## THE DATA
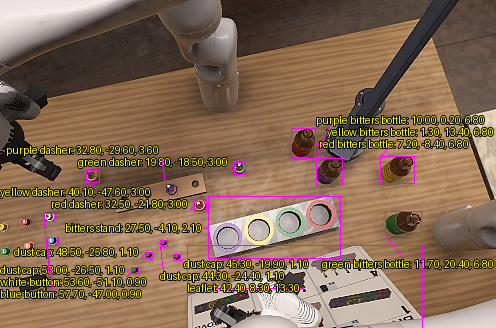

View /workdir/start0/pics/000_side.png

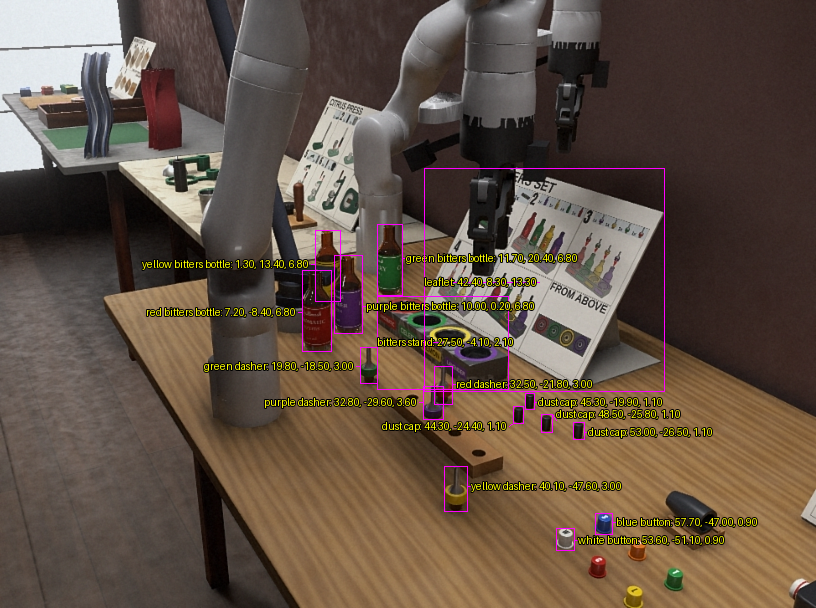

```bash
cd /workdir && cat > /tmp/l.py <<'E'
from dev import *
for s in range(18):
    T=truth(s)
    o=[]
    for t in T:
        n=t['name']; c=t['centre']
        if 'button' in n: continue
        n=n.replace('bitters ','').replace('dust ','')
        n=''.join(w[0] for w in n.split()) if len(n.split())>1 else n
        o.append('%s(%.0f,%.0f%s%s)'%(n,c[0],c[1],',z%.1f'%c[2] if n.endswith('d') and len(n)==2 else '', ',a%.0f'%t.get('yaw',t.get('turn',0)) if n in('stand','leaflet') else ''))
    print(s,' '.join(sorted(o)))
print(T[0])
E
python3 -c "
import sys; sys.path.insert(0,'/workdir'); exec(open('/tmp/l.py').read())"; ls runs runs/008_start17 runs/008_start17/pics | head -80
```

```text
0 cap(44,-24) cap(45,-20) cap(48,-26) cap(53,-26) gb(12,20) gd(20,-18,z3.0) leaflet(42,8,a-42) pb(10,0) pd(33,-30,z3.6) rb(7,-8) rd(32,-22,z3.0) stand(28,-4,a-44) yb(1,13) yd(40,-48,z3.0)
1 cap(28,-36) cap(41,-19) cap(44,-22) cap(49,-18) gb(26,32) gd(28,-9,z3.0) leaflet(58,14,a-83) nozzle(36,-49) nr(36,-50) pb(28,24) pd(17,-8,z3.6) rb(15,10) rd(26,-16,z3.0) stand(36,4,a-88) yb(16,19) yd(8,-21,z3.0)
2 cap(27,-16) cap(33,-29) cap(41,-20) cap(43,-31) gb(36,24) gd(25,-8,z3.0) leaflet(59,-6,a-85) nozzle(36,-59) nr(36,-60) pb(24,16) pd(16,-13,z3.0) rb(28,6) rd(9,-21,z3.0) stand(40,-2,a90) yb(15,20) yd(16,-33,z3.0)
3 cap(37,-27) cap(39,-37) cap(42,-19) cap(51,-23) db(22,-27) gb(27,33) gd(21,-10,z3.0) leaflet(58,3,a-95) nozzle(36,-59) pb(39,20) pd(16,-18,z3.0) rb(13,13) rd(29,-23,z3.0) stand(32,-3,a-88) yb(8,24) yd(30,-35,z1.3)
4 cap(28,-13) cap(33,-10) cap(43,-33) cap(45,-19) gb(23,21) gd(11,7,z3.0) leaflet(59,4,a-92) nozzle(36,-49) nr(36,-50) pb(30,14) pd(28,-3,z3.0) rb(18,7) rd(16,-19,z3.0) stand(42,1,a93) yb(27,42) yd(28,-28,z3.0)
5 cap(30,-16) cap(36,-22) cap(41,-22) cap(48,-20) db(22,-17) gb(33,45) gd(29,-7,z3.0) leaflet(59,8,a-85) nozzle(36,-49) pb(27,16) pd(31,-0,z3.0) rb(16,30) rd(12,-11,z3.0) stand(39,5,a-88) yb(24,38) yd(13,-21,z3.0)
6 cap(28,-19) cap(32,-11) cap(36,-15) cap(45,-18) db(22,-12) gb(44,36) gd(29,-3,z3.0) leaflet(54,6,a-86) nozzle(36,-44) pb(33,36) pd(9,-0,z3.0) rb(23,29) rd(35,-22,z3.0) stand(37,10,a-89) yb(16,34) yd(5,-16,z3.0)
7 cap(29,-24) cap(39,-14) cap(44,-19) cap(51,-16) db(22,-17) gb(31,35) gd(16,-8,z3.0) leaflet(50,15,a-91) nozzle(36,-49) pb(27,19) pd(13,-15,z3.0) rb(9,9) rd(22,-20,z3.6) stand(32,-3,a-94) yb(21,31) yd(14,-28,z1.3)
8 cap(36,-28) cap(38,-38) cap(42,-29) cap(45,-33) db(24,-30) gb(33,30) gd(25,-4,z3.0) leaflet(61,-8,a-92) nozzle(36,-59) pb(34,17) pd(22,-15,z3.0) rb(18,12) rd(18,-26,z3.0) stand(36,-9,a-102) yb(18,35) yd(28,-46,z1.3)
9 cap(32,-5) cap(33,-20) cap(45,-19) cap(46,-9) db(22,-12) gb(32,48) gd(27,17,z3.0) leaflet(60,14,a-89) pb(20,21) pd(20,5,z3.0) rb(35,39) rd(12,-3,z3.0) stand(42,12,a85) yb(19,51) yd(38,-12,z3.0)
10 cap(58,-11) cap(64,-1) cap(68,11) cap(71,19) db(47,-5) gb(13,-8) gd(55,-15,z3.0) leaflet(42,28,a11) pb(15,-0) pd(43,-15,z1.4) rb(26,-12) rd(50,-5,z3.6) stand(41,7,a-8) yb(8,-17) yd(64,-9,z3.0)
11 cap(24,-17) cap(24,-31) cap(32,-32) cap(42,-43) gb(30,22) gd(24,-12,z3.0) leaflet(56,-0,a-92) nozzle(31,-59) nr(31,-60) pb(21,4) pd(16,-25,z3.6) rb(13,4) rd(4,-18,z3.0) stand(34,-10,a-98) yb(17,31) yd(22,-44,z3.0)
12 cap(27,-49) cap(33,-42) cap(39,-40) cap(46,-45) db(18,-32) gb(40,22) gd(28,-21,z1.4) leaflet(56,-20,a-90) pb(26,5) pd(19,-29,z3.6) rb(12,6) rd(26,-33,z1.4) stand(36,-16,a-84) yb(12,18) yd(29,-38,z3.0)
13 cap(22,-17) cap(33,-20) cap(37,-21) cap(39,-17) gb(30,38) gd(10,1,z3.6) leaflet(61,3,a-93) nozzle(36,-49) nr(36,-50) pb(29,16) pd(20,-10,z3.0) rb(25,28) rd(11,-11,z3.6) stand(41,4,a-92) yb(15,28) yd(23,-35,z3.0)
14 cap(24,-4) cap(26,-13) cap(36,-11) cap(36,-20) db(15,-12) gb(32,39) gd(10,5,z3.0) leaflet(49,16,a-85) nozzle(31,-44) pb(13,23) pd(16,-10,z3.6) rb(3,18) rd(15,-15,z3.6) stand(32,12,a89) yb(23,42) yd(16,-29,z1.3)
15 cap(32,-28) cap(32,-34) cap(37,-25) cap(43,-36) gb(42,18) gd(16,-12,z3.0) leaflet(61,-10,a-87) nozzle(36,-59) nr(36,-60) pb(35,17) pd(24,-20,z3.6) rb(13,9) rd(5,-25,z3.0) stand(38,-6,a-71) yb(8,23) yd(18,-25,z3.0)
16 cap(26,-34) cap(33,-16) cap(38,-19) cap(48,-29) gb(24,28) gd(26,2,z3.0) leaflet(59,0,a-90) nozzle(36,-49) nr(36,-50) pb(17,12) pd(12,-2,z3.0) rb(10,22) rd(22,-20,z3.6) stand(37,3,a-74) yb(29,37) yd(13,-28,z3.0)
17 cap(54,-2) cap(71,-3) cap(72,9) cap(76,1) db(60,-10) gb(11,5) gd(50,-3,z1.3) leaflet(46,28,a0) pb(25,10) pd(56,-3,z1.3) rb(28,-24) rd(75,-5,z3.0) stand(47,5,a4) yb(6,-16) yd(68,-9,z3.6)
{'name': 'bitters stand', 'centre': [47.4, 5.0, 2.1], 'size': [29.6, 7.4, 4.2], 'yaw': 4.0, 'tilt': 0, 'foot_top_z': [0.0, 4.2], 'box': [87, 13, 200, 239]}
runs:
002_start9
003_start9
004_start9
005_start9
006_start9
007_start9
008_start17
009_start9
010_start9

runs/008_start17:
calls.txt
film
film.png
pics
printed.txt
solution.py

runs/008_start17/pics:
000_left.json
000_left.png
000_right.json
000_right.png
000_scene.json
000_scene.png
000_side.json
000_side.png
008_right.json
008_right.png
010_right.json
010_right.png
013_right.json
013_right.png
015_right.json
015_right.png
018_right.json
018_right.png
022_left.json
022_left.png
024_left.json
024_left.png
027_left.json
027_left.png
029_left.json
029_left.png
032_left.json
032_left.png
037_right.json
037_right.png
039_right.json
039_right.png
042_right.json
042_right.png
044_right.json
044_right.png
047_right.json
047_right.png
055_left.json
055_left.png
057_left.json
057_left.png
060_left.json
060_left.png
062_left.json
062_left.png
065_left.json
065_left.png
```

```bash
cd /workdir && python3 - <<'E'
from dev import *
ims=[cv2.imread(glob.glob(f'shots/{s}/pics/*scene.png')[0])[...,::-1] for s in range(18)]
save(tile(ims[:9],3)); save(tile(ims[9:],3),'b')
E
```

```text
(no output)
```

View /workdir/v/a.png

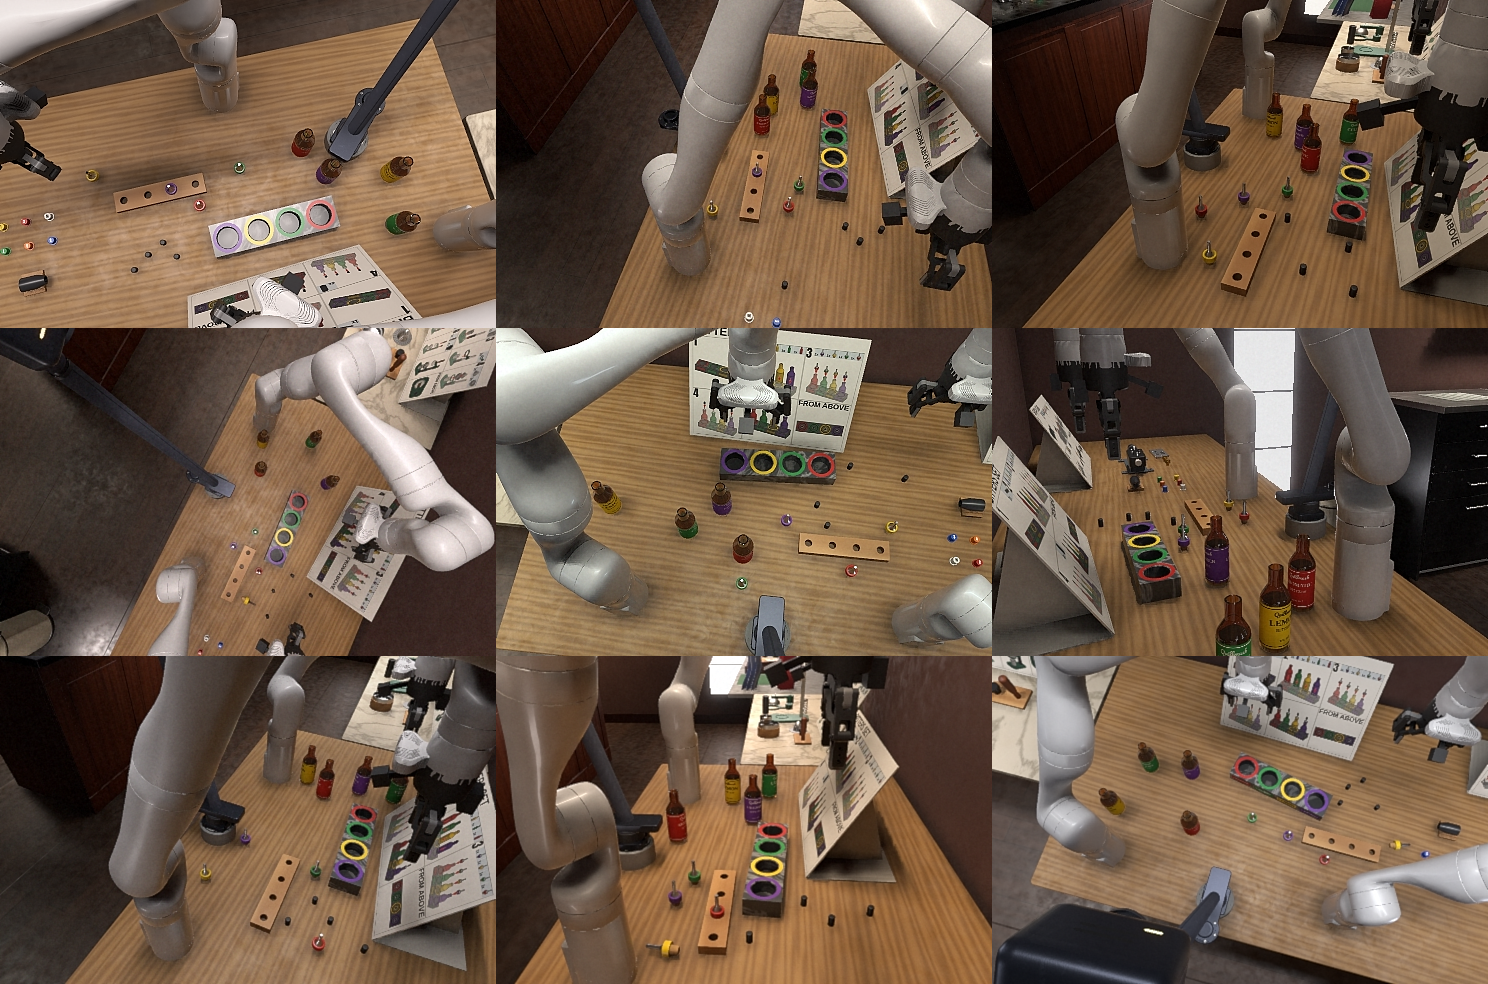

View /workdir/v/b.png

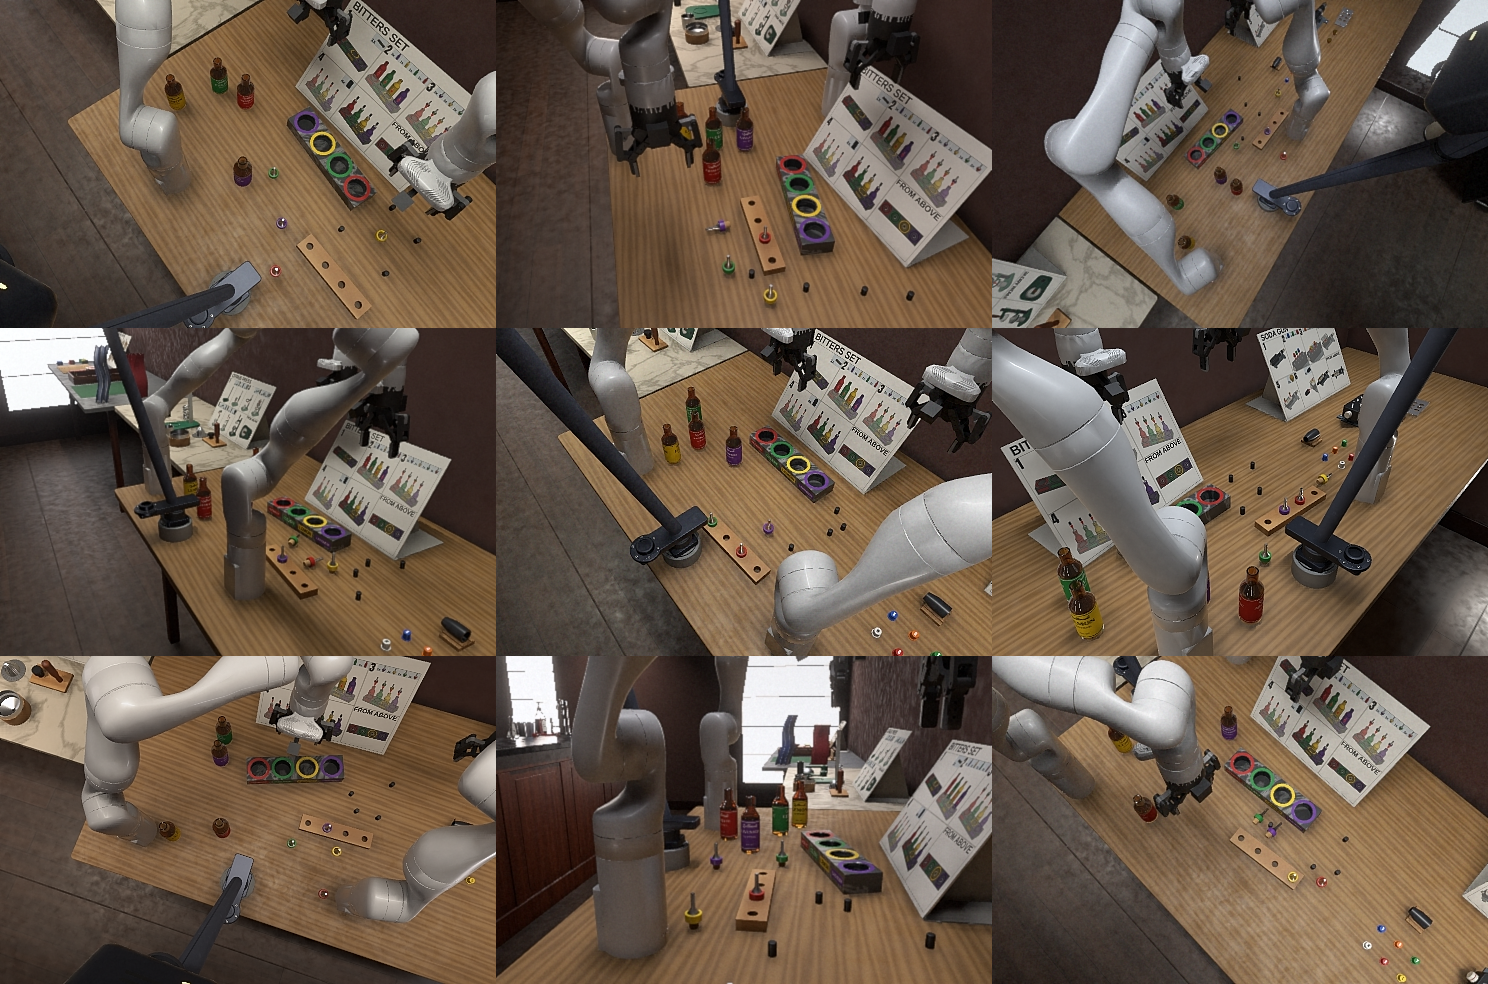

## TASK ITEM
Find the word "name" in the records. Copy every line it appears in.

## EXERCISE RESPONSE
        n=t['name']; c=t['centre']
{'name': 'bitters stand', 'centre': [47.4, 5.0, 2.1], 'size': [29.6, 7.4, 4.2], 'yaw': 4.0, 'tilt': 0, 'foot_top_z': [0.0, 4.2], 'box': [87, 13, 200, 239]}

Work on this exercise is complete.